序の舞(中島貞夫監督) 1984
いい映画の素材になりそうな実在の女流画家を描いたモデル小説を原作としているのと、京都を舞台にした物語なので、色んな意味で期待したのですが、きょう文化博物館で見て来て、ちょっとがっかりしました。そして、小津や溝口の作品がつくられた時代は古いのに古びず、なぜ今日見たこういう作品が古びて感じられるのか、不思議だな、と思いながら見ていました。
文化博物館の解説チラシによれば、監督は「市内の空地に明治期の京の町並みの大がかりなオープンセットを建てさせ」、キャメラ、美術、照明にも「京都で生まれ育ったスタッフを起用、京都人の生活感に徹底的にこだわって演出」と書いてありますが、その「京都人の生活感」が私にはどうにも感じられなかったのです。
これが「祇園の姉妹」なんかみると、もう山田五十鈴の歩き方一つでも、あの祇園に生きる逞しい女をまざまざと感じさせるものがあるし、ほんのつかのまとらえられる路地の何でもない光景にも「京都人の生活感」が匂い立つところがあるから不思議です。
プロの映画評論家ではない私には技術的なことも、またなぜそう見えてしまうのかも説明できませんが、そういう言葉を持った人がいたら、このおそらくは大部分の観客が感じるだろう確かな感覚の違いがなぜそうなるのか、聴かせてもらいたいものだと思います。
素人の私にもわかるこの作品のちぐはぐさの原因のひとつは、キャストがほとんどミスキャストじゃないか、と思われることです。

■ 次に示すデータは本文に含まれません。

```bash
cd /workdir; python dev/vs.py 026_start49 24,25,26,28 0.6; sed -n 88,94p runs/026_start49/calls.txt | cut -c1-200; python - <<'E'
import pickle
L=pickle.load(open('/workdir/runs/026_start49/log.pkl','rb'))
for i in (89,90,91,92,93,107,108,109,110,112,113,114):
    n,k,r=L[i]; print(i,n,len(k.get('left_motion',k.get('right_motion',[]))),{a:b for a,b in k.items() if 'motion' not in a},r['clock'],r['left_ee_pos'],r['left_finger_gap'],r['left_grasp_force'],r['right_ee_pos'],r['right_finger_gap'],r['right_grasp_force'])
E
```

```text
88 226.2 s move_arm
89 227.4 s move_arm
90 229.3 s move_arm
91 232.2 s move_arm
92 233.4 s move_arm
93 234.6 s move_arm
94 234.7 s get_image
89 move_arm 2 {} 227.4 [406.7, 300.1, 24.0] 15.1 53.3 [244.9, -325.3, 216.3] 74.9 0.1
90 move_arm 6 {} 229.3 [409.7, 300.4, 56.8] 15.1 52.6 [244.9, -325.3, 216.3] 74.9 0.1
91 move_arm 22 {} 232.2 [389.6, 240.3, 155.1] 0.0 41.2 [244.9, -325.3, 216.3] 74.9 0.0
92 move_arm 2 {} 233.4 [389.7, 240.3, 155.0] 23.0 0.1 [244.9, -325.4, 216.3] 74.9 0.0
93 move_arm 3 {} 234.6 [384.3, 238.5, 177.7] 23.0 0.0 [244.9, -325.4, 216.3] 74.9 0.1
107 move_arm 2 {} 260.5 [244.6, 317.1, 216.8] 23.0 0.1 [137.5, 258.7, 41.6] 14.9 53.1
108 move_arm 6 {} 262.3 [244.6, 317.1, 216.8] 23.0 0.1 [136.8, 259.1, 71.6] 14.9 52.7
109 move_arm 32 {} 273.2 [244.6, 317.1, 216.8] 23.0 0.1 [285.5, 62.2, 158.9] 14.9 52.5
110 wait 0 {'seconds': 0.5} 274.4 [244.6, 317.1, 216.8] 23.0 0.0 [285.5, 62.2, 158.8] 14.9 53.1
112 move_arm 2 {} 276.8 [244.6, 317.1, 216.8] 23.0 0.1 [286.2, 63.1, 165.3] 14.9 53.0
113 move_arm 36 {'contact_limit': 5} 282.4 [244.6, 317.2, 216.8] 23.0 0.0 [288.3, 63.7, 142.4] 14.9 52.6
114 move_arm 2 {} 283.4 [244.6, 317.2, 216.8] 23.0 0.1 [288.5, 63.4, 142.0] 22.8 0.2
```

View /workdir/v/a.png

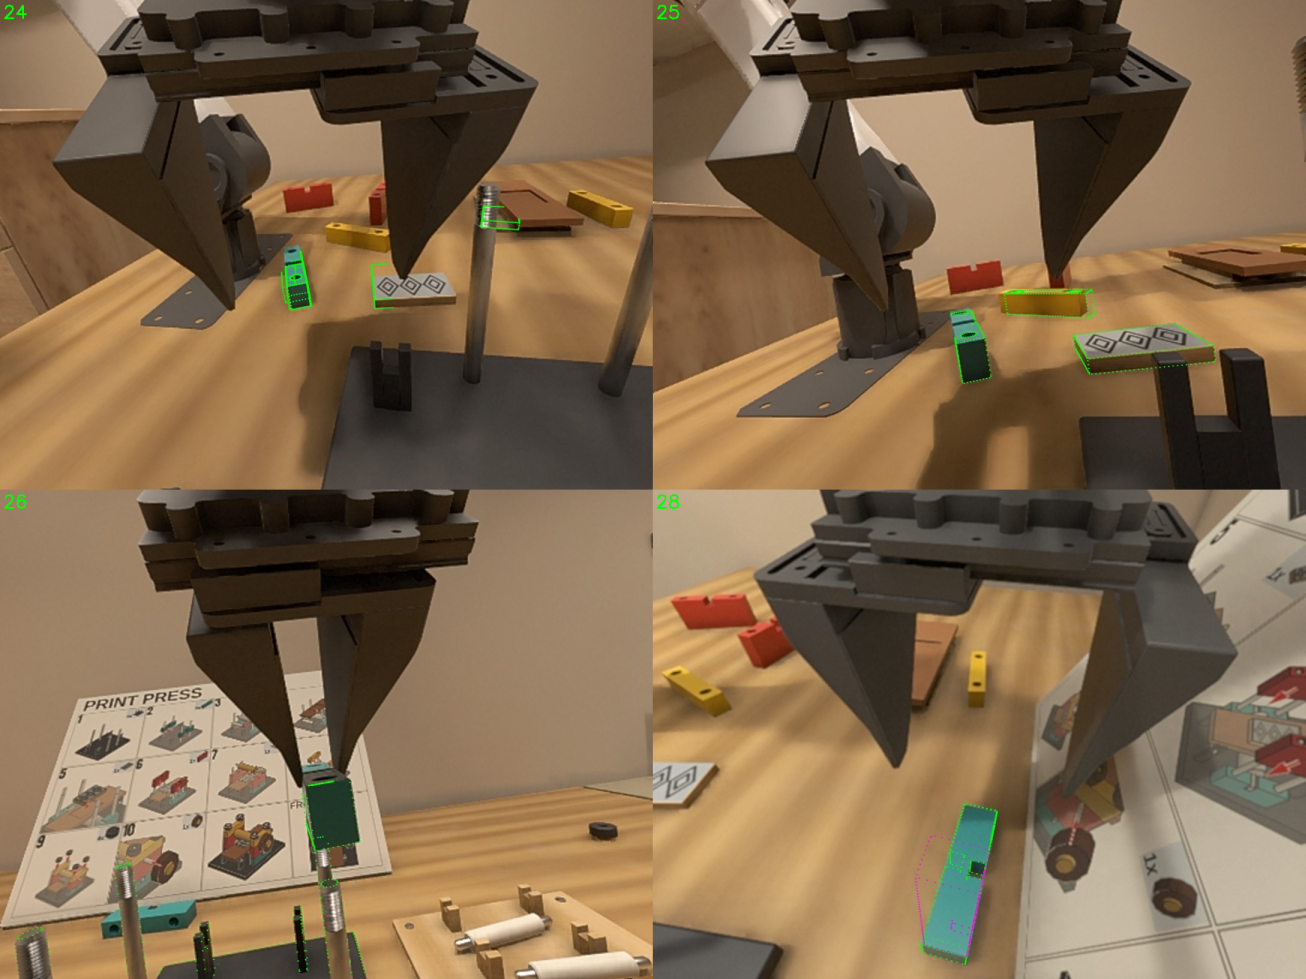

そもそも主役の島津津也を演じた名取裕子さんは、ほかの作品では綺麗ないい女優さんだな、と思って気に入っていたけれど、この作品のように絵を描かずには生きていけない芸術家を演じるような人だろうか、と思うと、それは無理じゃないか、と思います。絵を描き始めれば寝食を忘れて没頭し、なにもかも絵のために犠牲にするのを厭わない、そういう鬼気迫る生粋のアーティストの姿を、この映画のどのシーンにも見出すことができませんでした。
それに、この女優さんは、この作品で設定されているような師匠との関係に雪崩れていくような色気があるかというと、ちょっと違うのではないか、という気がしました。もちろん彼女はとっても綺麗な女優さんだし、師匠の高木松渓役の佐藤慶が彼女の胸を開いて役得とばかり乳首を吸いにかかったりするのを見ると、この野郎!って思いましたが(笑)
彼女の母親役をつとめたのが岡田茉莉子で、これも私に言わせれば大ミスキャスト。だって彼女に京都のこういう葉茶を売るつましい店の女手ひとつで姉妹を育てて苦労の皺を刻んだおかみさんをやらせるのは無理だって、素人でもわかります。顔も体形も立ち居振る舞いも言葉も雰囲気も全部違う。彼女は若いころものすごい目力のある美人で(私が最初のころみて印象に残ったのは、佐分利信との「ある落日」だったか・・・)大好きな女優さんでしたが、或る程度年配になってこういう自分に合うはずもない役をやらされるのはつらいものがあったんじゃないでしょうか。
そうしてみると主要な女性でそんなに変じゃなかったのは姉の志満を演じた水沢アキかな、と思います。ごく普通だったのが良かった。少なくともすごいミスキャスト、とは思わなかったです。
わけありで生まれてくる赤ん坊を里子に出すのを仲介する、もともと遊郭の芸妓だったらしい喜代次役で「特別出演」の三田佳子などは、ちょい役といっていいわき役ながら、その種の色気もあり酸いも甘いも?み分けた末の女性としての存在感が際立っていて、さすがだな、と思いました。
男性で主要な役を演じた佐藤慶も、ほんとなら高名な日本画家なわけで、封建制の男尊女卑時代とはいえ、単なる小物のスケベ男ではないので、それだけの深みなり重みなり、それ相応の芸術家としての存在感を見せる必要があると思うけれど、やはり軽すぎるのではないか、という気がしました。
もうひとりの「先生」を演じた風間杜夫は汚れ役の佐藤慶と対照的に得な役だったせいもあるかもしれませんが、無難でした。
やっぱり役者さんの配置、適材適所というのはものすごくたいせつだな、というのを感じた作品でした。